Alckmin disse também que o Brasil tem compromisso com o desenvolvimento sustentável e o combate ao desmatamento ilegal.
“As Forças Armadas, inclusive, estão presentes na Amazônia para retirar garimpeiros ilegais, invasores de áreas de preservação. Enfim, um trabalho grande na região”, declarou o vice-presidente.
Na mesma linha de Alckmin, o ministro da Casa Civil, Rui Costa, afirmou que o governo brasileiro lançará ainda em julho um novo plano de desenvolvimento para o país que terá como “pilar central” a transição energética.
“O Brasil tem desafios, problemas a superar, mas, ao mesmo tempo que temos desafios, esses desafios se apresentam como enormes oportunidades de investimento e parcerias”, afirmou o ministro.
Acordo Mercosul-EFTA
Durante os pronunciamentos desta quarta-feira, Alckmin e Parmelin citaram o acordo comercial negociado entre o Mercosul (Brasil, Argentina, Paraguai e Uruguai) e a Associação Europeia de Livre Comércio (EFTA), da qual a Suíça faz parte.
Negociado desde 2017, o acordo com o grupo foi concluído em 2019, após dez rodadas de negociações. Ainda há, contudo, algumas pendências relativas a questões técnicas e, por isso, ainda não foi finalizado.
“Temos todo interesse em ampliar a abertura comercial e a possibilidade de investimentos recíprocos com a União Europeia e a EFTA. Com a União Europeia, o governo já está mais adiantado e estamos confiantes que chegaremos a bom termo.
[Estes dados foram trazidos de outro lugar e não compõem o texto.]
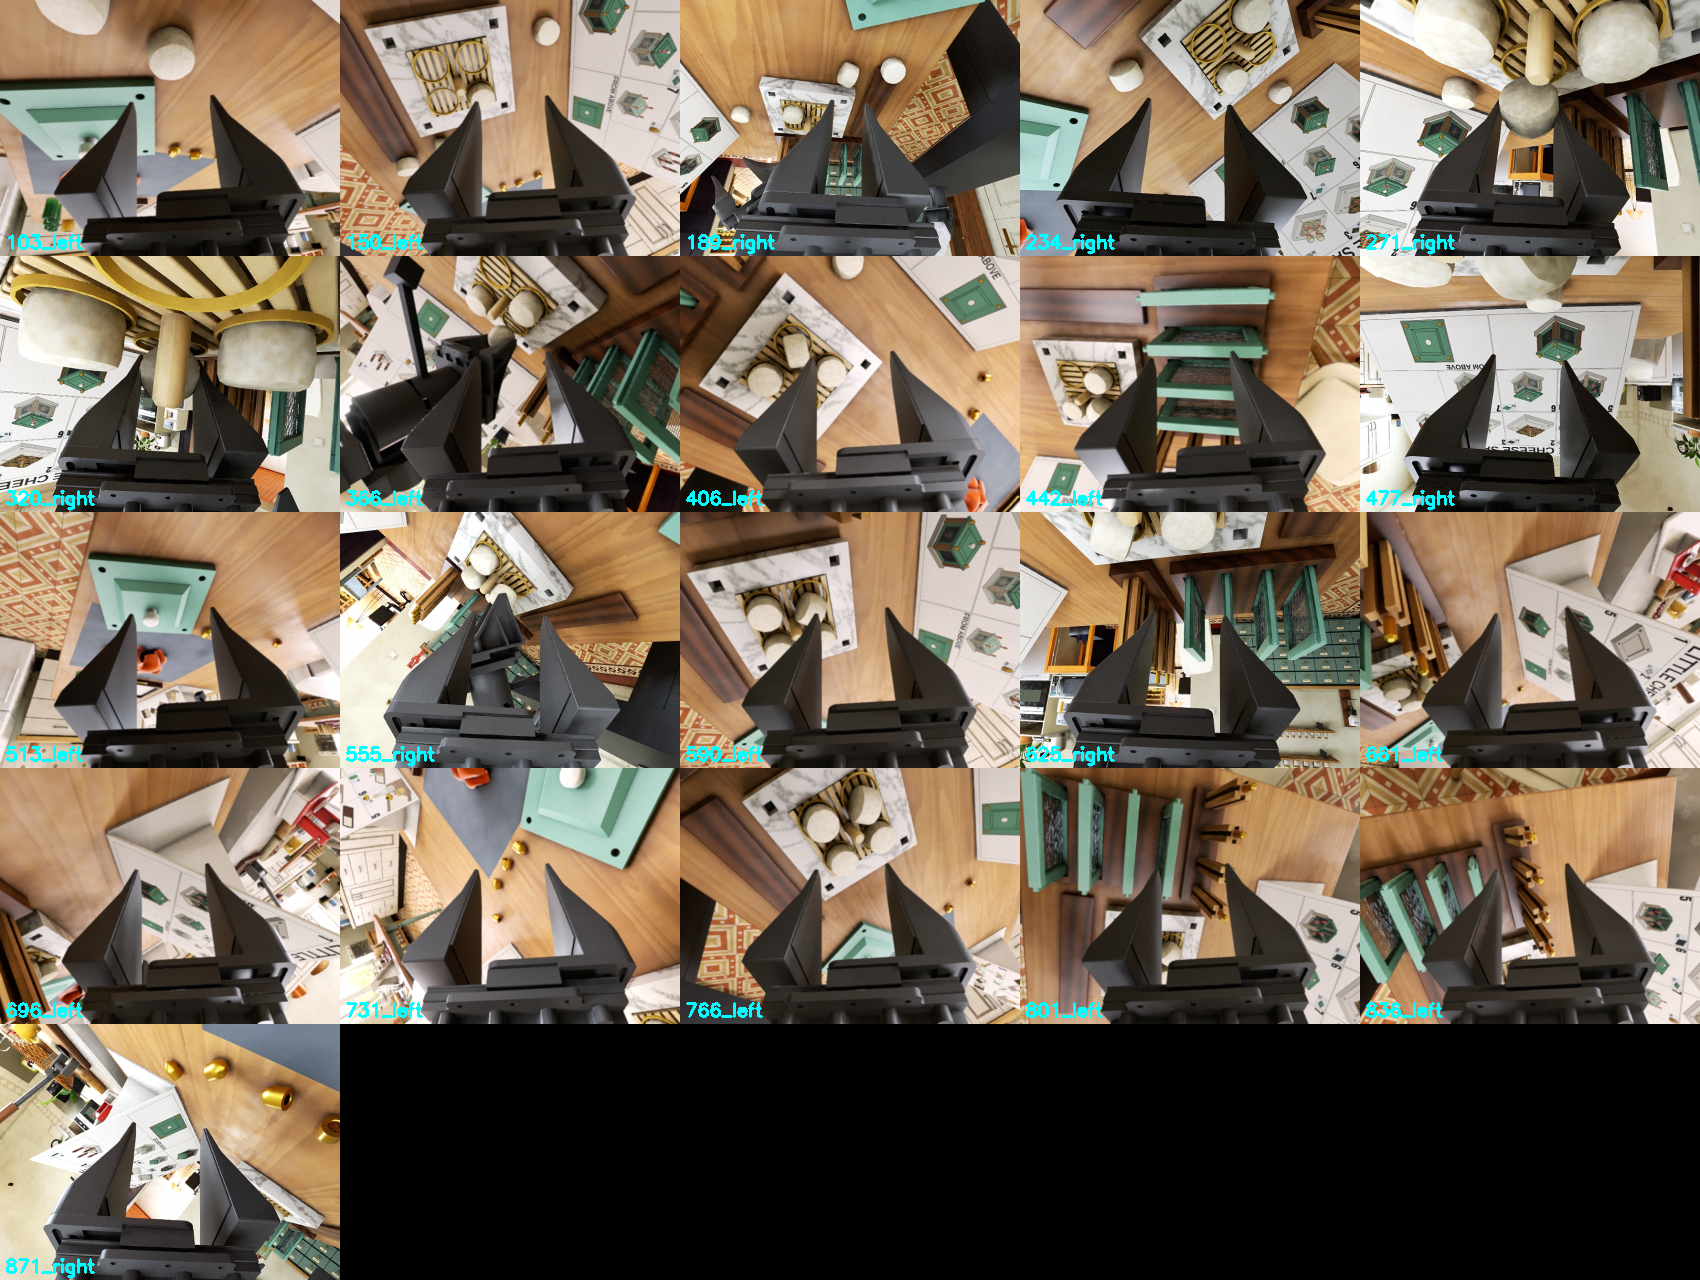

Com a EFTA, poderemos ter complementariedade econômica de investimentos que vão gerar emprego e renda”, disse Alckmin no fórum.
“O acordo Mercosul-EFTA é um instrumento-chave para reforçar ainda mais o potencial de cooperação entre nossos países”, acrescentou Guy Parmelin.
De acordo com a página oficial do Mercosul, o comércio entre o bloco e os países da EFTA gira em torno de US$ 7 bilhões anuais.